Depuis 3 ans, j’ai déposé des amendements, participé à des réunions de shadows*, rendu compte à mon groupe politique, discuté des stratégies, refusé des compromis, voté contre le texte issu des négociations au Parlement, mais j’ai assisté aux trilogues*, aux réunions de shadows*. De septembre 2020 à aujourd’hui. 3 ans d’investissement sans relâche pour m’opposer à la mise à mort du droit d’asile et aux politiques cruelles. Mes collaboratrices, assistées de stagiaires, négocient en réunions techniques depuis des mois, parfois 10h par jour, week-end inclus. Du temps, de l’énergie pour ne pas avancer. Ne rien obtenir de nos demandes. Reculer. Voir le droit d’asile s’étioler sous nos yeux, impuissant·es, la rage au cœur.

Après plus de 24 heures de négociations, aucune avancée majeure sur l'ensemble des textes du Pacte. Les négociations politiques reprennent aujourd'hui à 12h30.
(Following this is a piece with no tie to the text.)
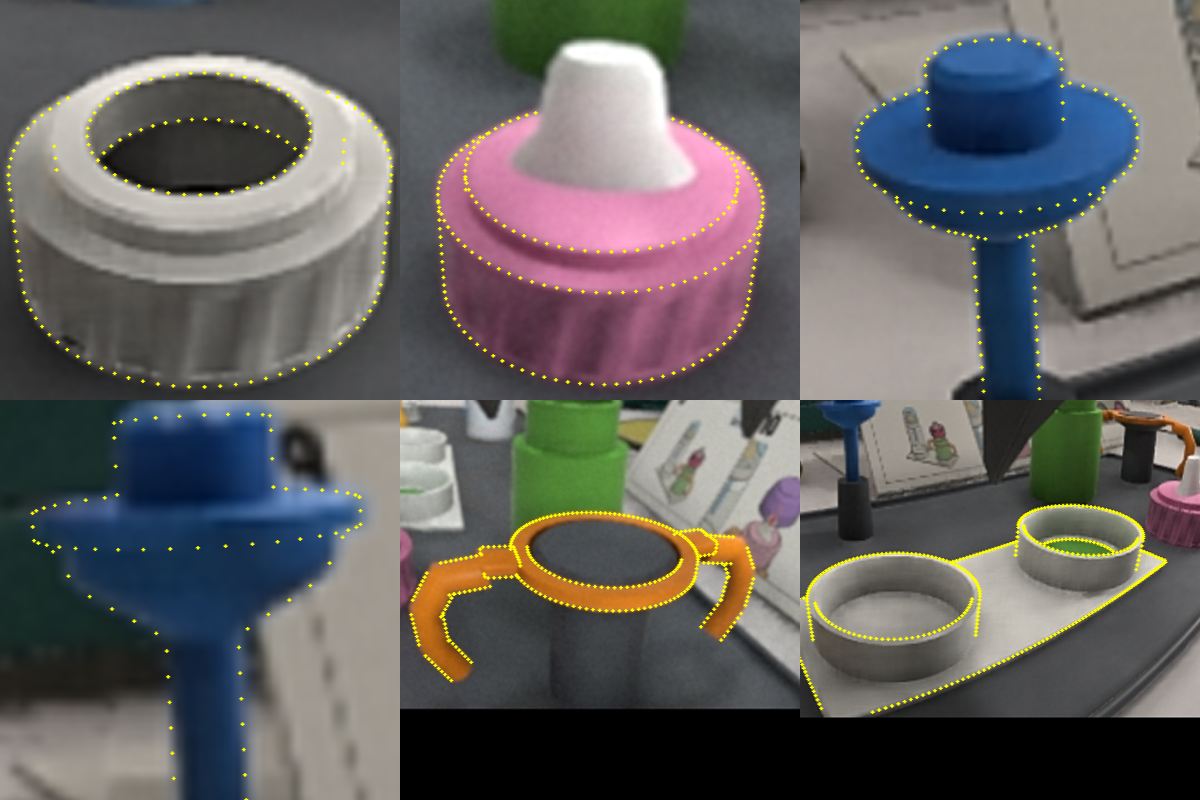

La Présidence espagnole n'a aucun mandat à ce stade pour faire des compromis intégrant les questions prioritaires du Parlement – elle consulte depuis hier soir les délégations des États membres. Certains pays comme la France et l'Italie menacent de faire tomber la majorité si la Présidence s'écarte du texte du Conseil.

La façon dont les négociations se déroulent est scandaleuse, du jamais vu, de mémoire de celles et ceux qui pourtant en ont vu d’autres. Alors que le Parlement et le Conseil sont co-législateurs, et devraient donc négocier d’égal à égal, le Conseil force le Parlement à plier et à abandonner toutes ses priorités, sans compromis possible sur aucune question. La Commission, quant à elle, outrepasse son rôle, accentue la pression sur le Parlement, et nous gratifie même de commentaires d'ordre politique, elle qui, si l’on s’en tenait strictement au droit européen, ne devrait même pas assister à ces discussions puisqu’elle n'est pas co-législateur.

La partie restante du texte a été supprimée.